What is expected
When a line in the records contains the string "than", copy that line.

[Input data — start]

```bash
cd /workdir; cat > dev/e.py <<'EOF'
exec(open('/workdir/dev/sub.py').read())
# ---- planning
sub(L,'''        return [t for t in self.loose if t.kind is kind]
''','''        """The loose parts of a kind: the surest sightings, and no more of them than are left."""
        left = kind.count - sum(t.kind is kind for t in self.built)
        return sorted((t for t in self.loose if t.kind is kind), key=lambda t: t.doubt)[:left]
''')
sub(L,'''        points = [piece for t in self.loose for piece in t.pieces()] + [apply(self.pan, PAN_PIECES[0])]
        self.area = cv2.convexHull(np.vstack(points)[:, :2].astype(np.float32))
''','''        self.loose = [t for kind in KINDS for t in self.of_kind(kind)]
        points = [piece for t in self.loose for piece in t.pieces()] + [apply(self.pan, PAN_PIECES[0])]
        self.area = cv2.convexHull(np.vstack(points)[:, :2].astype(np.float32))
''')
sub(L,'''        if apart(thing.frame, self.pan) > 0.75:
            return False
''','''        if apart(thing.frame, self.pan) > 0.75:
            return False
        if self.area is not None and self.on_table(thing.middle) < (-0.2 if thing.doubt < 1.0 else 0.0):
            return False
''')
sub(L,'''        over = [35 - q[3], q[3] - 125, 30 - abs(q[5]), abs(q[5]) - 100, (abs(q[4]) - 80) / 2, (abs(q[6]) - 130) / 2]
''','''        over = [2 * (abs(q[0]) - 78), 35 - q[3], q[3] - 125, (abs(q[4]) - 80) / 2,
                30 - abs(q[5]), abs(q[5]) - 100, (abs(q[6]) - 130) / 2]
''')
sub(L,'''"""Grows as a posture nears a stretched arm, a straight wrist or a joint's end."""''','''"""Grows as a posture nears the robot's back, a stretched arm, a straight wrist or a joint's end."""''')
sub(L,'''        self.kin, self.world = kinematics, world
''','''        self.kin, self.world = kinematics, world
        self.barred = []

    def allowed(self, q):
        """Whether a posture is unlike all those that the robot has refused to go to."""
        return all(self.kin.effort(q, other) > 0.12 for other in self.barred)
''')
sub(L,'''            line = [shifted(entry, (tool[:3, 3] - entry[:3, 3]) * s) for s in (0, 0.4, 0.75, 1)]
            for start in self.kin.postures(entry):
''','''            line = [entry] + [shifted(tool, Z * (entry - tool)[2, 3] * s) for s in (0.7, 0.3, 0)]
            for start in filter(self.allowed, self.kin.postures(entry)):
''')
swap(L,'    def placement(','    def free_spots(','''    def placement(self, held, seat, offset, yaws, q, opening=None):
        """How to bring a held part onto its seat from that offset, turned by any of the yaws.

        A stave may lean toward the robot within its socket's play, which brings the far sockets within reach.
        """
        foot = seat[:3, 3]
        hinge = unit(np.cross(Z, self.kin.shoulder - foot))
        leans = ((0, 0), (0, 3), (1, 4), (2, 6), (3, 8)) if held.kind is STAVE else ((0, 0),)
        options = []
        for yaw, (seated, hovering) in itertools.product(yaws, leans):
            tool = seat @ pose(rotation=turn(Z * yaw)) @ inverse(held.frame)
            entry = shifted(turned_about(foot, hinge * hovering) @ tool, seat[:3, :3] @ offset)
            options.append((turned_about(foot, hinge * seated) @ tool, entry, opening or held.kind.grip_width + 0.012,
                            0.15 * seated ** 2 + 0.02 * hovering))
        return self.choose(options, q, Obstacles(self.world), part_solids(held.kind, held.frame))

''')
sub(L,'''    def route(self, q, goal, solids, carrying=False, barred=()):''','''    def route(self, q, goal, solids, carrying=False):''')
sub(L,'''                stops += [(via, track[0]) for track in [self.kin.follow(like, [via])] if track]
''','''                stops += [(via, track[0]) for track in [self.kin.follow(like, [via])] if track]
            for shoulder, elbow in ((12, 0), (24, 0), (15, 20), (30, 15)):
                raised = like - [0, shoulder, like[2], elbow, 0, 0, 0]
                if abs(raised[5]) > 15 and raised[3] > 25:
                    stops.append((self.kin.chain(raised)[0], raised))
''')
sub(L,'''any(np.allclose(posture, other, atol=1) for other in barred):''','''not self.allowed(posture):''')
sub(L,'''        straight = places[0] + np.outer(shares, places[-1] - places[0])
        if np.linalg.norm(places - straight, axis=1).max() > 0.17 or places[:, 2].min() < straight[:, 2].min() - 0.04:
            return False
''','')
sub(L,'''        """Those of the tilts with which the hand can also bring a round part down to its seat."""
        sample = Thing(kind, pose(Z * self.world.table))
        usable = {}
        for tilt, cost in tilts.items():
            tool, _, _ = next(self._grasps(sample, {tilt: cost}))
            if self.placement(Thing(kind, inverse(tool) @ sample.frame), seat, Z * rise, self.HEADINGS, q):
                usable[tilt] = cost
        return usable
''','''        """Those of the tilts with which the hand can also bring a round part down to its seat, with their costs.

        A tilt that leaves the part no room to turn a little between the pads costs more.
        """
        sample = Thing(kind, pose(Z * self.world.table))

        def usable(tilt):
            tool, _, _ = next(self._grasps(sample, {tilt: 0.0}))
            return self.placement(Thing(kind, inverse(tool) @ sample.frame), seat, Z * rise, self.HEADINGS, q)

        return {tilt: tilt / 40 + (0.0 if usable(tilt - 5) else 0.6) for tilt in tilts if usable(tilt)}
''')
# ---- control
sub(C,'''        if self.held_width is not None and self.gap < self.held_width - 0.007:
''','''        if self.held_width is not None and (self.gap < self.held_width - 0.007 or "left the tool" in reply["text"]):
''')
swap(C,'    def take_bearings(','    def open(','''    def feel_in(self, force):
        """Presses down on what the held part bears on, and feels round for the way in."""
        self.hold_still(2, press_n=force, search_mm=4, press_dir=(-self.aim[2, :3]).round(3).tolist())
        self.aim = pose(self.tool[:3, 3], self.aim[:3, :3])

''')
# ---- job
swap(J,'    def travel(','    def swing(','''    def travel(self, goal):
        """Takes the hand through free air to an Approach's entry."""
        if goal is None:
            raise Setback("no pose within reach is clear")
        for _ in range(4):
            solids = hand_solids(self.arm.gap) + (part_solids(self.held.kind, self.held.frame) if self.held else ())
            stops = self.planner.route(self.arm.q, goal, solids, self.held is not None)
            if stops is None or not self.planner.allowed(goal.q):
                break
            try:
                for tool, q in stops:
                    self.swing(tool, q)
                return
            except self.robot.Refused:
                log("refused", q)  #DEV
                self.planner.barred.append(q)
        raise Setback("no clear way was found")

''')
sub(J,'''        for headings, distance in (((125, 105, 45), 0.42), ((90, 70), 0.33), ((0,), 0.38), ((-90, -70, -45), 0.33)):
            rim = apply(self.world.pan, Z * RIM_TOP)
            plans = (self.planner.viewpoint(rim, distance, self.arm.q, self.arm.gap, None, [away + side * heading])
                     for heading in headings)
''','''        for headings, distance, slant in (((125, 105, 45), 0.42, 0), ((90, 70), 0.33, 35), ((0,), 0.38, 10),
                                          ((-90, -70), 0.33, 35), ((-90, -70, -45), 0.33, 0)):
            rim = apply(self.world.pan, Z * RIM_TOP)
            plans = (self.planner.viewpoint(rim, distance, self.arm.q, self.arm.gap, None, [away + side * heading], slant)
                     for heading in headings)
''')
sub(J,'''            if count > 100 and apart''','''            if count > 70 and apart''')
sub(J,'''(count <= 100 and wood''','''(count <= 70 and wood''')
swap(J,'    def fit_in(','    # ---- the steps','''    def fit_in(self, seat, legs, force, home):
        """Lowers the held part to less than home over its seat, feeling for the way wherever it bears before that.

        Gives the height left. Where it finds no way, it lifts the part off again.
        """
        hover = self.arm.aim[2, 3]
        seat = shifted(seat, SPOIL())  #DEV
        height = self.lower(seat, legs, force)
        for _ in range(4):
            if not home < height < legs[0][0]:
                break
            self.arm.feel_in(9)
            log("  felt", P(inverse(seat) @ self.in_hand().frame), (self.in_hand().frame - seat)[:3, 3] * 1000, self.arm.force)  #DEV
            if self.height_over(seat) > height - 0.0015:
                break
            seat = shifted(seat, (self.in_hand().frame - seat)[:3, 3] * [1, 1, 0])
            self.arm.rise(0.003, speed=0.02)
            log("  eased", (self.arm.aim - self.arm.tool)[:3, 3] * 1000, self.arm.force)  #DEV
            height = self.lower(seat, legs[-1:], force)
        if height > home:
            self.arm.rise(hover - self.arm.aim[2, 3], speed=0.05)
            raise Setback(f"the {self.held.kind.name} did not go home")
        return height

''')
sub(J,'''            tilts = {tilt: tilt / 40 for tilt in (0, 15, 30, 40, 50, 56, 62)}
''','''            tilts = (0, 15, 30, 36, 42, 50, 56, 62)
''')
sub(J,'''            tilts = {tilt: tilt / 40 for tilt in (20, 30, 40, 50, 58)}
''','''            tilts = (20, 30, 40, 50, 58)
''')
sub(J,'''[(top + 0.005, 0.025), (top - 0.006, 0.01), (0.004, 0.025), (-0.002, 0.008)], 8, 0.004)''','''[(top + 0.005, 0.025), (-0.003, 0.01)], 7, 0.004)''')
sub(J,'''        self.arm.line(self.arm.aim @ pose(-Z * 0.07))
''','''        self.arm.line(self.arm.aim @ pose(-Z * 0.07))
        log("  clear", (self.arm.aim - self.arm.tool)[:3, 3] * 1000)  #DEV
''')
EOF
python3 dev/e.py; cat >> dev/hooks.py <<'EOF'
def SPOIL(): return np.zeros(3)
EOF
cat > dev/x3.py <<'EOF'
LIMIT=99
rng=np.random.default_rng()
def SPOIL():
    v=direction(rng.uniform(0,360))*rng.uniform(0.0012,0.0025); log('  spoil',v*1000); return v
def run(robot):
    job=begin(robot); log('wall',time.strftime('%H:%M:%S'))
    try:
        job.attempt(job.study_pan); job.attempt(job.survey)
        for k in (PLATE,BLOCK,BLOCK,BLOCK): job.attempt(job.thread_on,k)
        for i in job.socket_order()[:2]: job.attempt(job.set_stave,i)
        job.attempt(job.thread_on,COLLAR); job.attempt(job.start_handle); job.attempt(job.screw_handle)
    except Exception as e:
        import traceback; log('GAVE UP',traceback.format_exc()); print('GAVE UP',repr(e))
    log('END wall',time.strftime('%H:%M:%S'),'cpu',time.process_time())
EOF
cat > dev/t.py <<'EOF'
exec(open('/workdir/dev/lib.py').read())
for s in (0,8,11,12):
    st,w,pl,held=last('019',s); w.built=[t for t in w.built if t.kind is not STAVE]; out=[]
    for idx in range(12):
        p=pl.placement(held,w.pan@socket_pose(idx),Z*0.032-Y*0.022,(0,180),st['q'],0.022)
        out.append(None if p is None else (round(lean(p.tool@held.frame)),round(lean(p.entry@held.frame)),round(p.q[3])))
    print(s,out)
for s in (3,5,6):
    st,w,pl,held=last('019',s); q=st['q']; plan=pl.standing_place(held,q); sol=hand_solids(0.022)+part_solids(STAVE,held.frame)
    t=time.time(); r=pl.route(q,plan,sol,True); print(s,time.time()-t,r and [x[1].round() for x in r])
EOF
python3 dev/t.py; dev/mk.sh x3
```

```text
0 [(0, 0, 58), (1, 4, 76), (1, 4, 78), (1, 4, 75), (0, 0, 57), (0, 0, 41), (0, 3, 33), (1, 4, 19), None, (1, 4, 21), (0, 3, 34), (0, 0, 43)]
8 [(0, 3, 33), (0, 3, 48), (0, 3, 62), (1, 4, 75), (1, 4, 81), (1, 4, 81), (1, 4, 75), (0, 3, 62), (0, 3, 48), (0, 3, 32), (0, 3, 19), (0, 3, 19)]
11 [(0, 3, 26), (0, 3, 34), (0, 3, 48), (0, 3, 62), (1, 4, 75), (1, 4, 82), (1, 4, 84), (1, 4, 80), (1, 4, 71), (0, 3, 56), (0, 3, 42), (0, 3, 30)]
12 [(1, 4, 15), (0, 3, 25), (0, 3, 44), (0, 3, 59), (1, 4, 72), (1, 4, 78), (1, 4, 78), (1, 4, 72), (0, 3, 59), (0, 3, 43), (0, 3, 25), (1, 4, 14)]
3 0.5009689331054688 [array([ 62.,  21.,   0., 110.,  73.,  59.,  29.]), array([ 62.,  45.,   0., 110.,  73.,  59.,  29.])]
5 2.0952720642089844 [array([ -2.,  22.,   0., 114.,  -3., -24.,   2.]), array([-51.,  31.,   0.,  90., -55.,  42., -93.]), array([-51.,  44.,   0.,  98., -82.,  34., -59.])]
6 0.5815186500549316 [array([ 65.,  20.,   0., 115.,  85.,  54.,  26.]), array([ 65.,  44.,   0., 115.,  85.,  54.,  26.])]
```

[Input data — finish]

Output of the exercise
''','''        """The loose parts of a kind: the surest sightings, and no more of them than are left."""
        """Lowers the held part to less than home over its seat, feeling for the way wherever it bears before that.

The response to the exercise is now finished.